Once selected, you will see the column information, the data in the table, as well as table information, including the number of rows and columns.
You can bring in as many or as few columns as you like, but in this example, I will select all of the columns and click “Select” to select this as my first table.
The next screen is your data canvas, and you will be able to see what tables are present in your data model. I will repeat the above steps but click the small plus sign next to “Sources” to add the Plugs Electronics Customer table, PLUGS_ELECTRONICS.D_CUSTOMER. Now that I have brought in my second table, my screen shows the overview of the join.
You can see the following on this screen:
- Join with: This shows which tables I am joining. When you have numerous tables in your data model, you can keep track of them here.
- Join type: This is where you can select what type of join you want to perform. I will go over two examples below.
- Join keys: This is where you select your join key. You can have multiple keys, denoted by the “Add keys” plus sign. In this example, I have one key. Cust Key.
In the screenshot above, you can see that Cust Key is my join key, so all of my rows, if they share a join key, will join on this value. An important distinction between a look up and a join is that a join can return multiple values per key. This makes sense because if I am a customer with customer ID #0731, I can have multiple transactions, thus multiple orders. This is in contrast to a lookup, where you only return one value. Check out our comparison of look ups vs. joins here.
Finally, you can see the key count and keys with or without matches. We have 4,872 keys in the hands-on lab data and 4,972 in the customer table. This means there are 100 more customers in D_CUSTOMER than in our table on the left, PLUGS_ELECTRONICS_HANDS_ON_LAB_DATA. This is evident in the “Keys with no matches” section, with D_CUSTOMER having 100 keys with no matches.
As outlined above, we can use several different join types in Sigma. I will compare two to show the implications of your join type. With a left join, I am selecting all rows that my left table has matches. In the first example above, we are only pulling in customers with Cust Keys that exist in PLUGS_ELECTRONICS_HANDS_ON_LAB_DATA. Since there are 100 keys that do not exist in PLUGS_ELECTRONICS_HANDS_ON_LAB_DATA, these customers will not be included in our data set. This is a left join.
On the other hand, if we choose a right join, we will bring in the Cust Keys that do not exist in the left table. Since D_CUSTOMER is on the right, we are bringing in all Cust Keys on the right. This will include the 100 keys with no matches since we specified a right join. We will still bring in all rows on the left table, PLUGS_ELECTRONICS_HANDS_ON_LAB_DATA, but we will also bring in the Cust Keys that were omitted in the left join. In this example, this is a right join.

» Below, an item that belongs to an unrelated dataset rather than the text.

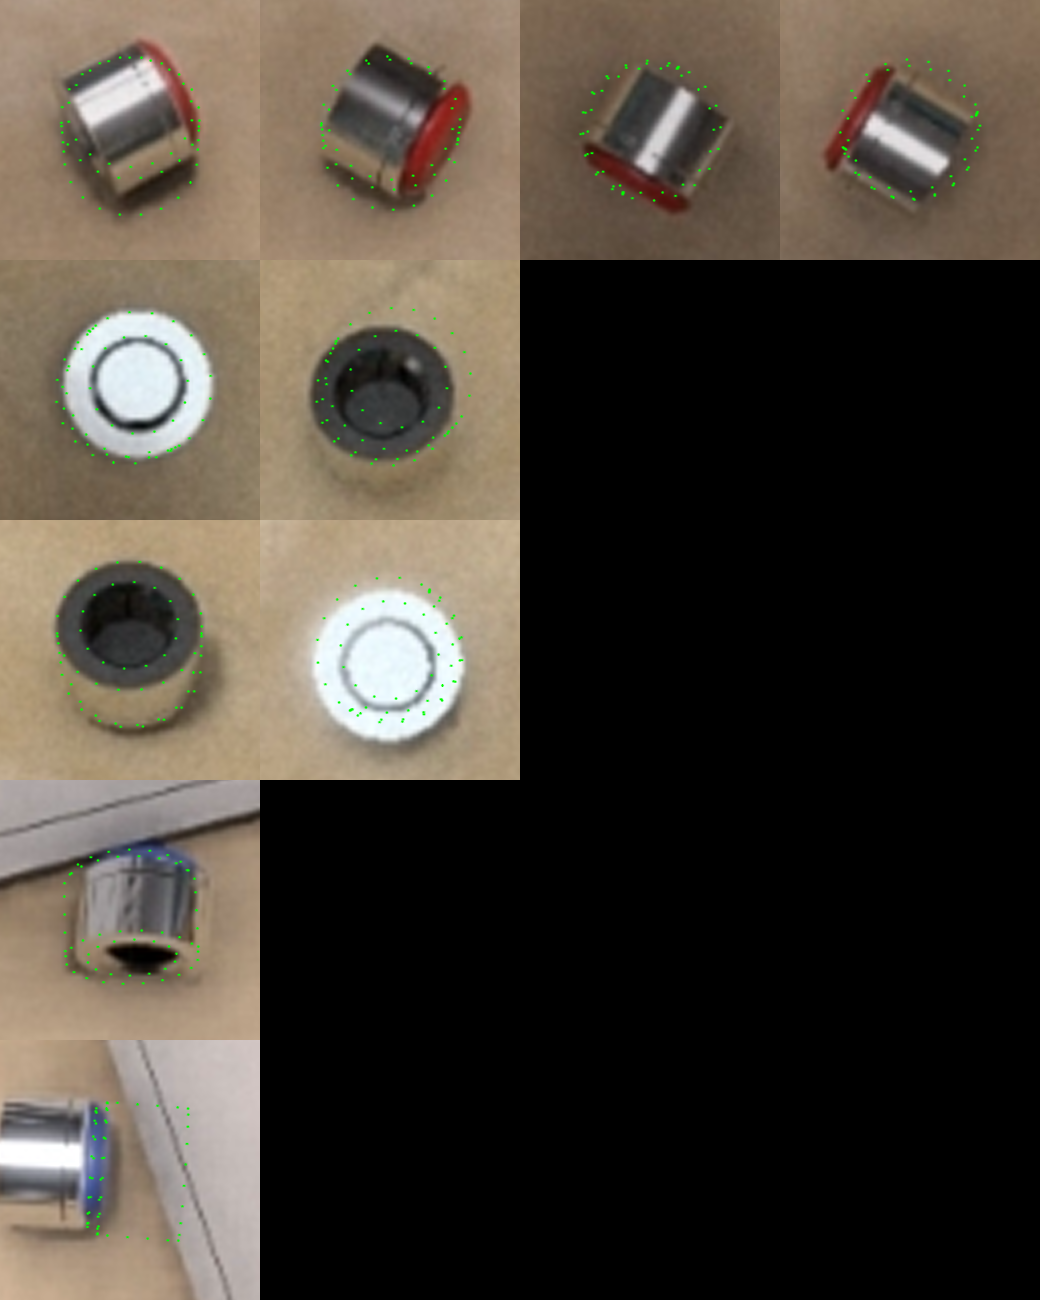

Now that you have learned about joins and performed a join, simply click “Preview Output” in the top right corner to preview your new joined data.
You can then click done, bringing your newly joined data into Sigma, where you can perform analysis on the table. You can create child elements from this newly joined table, like pivot tables or data visualizations, and bring your Snowflake data to life.
Joins are fairly straightforward in Sigma, as long as you know where to look. With this blog, you will be equipped to understand what joins are, how to do them in Sigma, and how to build child elements off of your newly joined data.
Data modeling can be difficult for those newer in their analytics journey. If you have questions on how Sigma can help your organization, we are here for you with our team of expert consultants. Reach out to us today!
Great question. Lookups are typically for ad hoc analysis and will return one answer per row; joins are for more productionalized data sets and can return multiple results per row. Be sure to check out our lookups vs. joins blog that covers this exact question.
Not all account types in Sigma can do joins and model data as outlined above. You must be a Creator or have Admin rights to be able to perform joins and create a production-ready data set.